特養視察「みんなと暮らすまち」先進的な取組みを学ぶ事ができました!

みなさん、こんばんは。宮前区選出の市議会議員、矢沢たかおです。
 
最近、ホームページを一新しました。カスタマイズ性の改善が理由です。市民の皆様に少しでも分かりやすく、そしてキャッチーな見た目も考慮して自分自身で様々なカスタマイズができるテンプレートを採用しました。
 
自由度が上がったせいで、弊害も出てきました。どんな弊害か・・・。
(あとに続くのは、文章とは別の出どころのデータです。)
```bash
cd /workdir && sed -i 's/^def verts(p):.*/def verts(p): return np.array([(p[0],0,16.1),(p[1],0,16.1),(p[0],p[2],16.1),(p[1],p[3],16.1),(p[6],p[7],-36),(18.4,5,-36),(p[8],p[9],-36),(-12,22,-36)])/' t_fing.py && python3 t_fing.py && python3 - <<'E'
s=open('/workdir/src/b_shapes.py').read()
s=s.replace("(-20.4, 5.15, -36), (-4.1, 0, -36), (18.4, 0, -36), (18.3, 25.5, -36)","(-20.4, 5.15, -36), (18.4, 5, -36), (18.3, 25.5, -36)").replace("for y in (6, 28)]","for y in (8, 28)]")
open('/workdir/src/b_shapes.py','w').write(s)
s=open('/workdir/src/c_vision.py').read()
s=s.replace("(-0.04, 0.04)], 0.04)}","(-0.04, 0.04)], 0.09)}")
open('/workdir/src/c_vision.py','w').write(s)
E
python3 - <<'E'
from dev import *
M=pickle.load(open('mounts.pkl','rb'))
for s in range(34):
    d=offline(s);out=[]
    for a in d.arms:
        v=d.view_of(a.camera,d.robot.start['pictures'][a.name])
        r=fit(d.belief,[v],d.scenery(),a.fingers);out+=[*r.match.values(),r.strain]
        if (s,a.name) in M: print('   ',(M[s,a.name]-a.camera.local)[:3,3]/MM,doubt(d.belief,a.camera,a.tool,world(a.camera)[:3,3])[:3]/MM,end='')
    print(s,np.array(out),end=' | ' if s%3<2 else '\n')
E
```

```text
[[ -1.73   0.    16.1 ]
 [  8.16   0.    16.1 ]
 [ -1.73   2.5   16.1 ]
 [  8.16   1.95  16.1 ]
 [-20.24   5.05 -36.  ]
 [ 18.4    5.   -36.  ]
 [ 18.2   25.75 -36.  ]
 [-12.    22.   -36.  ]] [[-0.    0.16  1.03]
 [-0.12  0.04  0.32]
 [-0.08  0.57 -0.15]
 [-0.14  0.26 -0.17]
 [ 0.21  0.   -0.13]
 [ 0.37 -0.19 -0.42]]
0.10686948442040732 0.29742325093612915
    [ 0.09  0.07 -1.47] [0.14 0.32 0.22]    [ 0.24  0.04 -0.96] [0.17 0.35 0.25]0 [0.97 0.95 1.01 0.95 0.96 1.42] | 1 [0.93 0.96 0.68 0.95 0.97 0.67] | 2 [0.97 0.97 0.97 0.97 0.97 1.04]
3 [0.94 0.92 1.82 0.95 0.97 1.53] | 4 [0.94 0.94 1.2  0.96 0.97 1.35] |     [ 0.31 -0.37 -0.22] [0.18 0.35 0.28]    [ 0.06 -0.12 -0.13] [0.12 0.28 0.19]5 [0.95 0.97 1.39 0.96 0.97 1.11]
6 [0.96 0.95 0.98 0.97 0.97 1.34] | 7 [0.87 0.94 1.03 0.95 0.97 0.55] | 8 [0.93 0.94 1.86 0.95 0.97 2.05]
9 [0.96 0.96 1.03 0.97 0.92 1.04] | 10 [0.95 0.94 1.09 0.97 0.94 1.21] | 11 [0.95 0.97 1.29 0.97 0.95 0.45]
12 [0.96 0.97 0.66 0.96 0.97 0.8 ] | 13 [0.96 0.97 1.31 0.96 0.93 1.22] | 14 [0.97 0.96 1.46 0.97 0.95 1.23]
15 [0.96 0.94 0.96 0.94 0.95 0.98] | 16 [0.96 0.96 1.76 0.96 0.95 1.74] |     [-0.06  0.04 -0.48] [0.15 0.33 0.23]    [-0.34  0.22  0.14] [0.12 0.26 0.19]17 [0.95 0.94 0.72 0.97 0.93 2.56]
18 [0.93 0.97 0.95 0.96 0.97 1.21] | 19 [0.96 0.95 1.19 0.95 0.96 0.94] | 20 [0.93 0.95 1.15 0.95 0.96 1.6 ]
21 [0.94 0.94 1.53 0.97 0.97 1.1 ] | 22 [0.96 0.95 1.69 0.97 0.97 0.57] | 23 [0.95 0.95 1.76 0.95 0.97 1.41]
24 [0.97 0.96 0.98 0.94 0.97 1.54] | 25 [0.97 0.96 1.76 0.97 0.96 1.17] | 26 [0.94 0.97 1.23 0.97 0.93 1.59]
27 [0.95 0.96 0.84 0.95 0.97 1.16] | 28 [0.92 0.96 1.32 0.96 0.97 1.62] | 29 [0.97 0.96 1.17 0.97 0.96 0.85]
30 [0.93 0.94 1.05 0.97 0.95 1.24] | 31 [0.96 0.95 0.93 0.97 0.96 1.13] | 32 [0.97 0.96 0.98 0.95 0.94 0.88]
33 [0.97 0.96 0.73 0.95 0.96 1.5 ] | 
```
それはいじるのが楽しすぎて夜な夜な作業してしまい、なかなか仕事が手につかないということです(苦笑)
 
ブログの更新というのは、結構な時間と労力がかかりますので、少しでも楽しみながらやれる環境の整備には最大限の力を注ぎたくなってしまいます!(キリッ)
少しでもとっつきやすいブログになればと思います。
 
さて、現在議会期間中ではありますが、合間の時間を作って前から視察をしたかった介護分野でICTを活用した先進的な現場を見てきました。
 

幸区にある特別養護老人ホーム「みんなと暮らすまち」に伺わせていただきました。
 

2008年に開設した特別養護老人ホームです。非常に綺麗でありながら、ところどころに理事長のユニークな展示物があり楽しめる内装となっていました。
 
そしてこの施設で現在実証実験を行っているのが「眠りスキャン」と「Lifi(リーフィ)」というシステム。※写真は眠りスキャンのPC画面写真

 

上の写真はベッドのマットレスを持ち上げて出てきたのが、「眠りスキャン」。利用者と非接触のものなので、汚れることもなく、ほぼメンテナンスフリーで使えるようです。眠りスキャンの画面とこの写真を見ていただいて想像できるとおり、このシステムは利用者が、寝ているのか、起きているのか、ベッドに寝ているが頭は起きている状態なのか、ベッドで寝ていて頭もしっかり寝ている状態なのか、が一目でわかるようになっているシステムです。
 

上の写真は、離床センサー。これでもわずかな段差ですべってしまったり、ころんでしまう利用者がいます。
 
さらに視察では、Lifi(リーフィ)もみたのですが、これはメーカーとしても実証実験中でありシステムも販売ができるような状態ではない、まさに試作品段階のものでしたので写真は載せないようにしたいと思います。Lifiは、どういったシステムなのかというと、排泄ケアを目的としたシステムです。
 
排便を迅速に把握することによって、便漏れを防ぐもので、排便後の匂いにより排泄があったことを検知し、介護者に通知する製品です。排便を速やかに検知し、オムツ交換やシーツ交換などの業務の負担軽減を目指しており、さらに被介護者の肌と排泄物とが接する時間が少なくなることで、床ずれを防ぐことも期待できるそうです。
 
眠りスキャン、Lifiともに施設側のヒアリングをした結果では、どちらも非常に効果が見込めるとのことでした。特に眠りスキャンの完成度は高く、ワーカーの負担軽減効果は絶大との話でした。ぜひ様々な施設でも導入が進むことを期待していきたいところです。
 
今回の視察は、眠りスキャンやLifiともに、川崎市のウェルフェアイノベーションの取組み(市経済労働局)です。ワーカーの業務負担を考える中でもっとも負担と答えているのが排泄ケアです。
 
ワーカーは自分が受け持つ利用者さんのサイクル(いつ排泄があるかを含めた行動パターン)を頭でいつも把握しているのですが、予定していた時間に利用者の排泄がなかった場合、ワーカーはその後も細かく見に行ったりするなどの確認が必要になります。ここでLifi(リーフィ)が役に立つとのことです。
 
介護従事者不足の昨今、経験が浅いワーカーが夜勤勤務に入るケースも多々あります。その際は、どうしても心配になってマメすぎるほどラウンドをしてしまう。システムに100%おんぶにだっこするわけにはいきませんが、眠りスキャンがそういったワーカーの心労を大幅に軽減しているとのことです。さらに利用者を場合によっては起こしてしまうような作業も、眠りスキャンのおかげで、起きている利用者から順で効率的に作業ができるとのことです。素晴らしいですね。
 
現場で実際に活用できるICT製品が普及し、少しでも介護従事者の負担が軽減され、業界全体が抱える課題の解決に寄与してくれればうれしい限りです。
もう少し様々な施設の意見やデータを集めてもらい、市議会としても有益な介護用品の導入がしやすくなるよう措置含め検討していきたいと思います。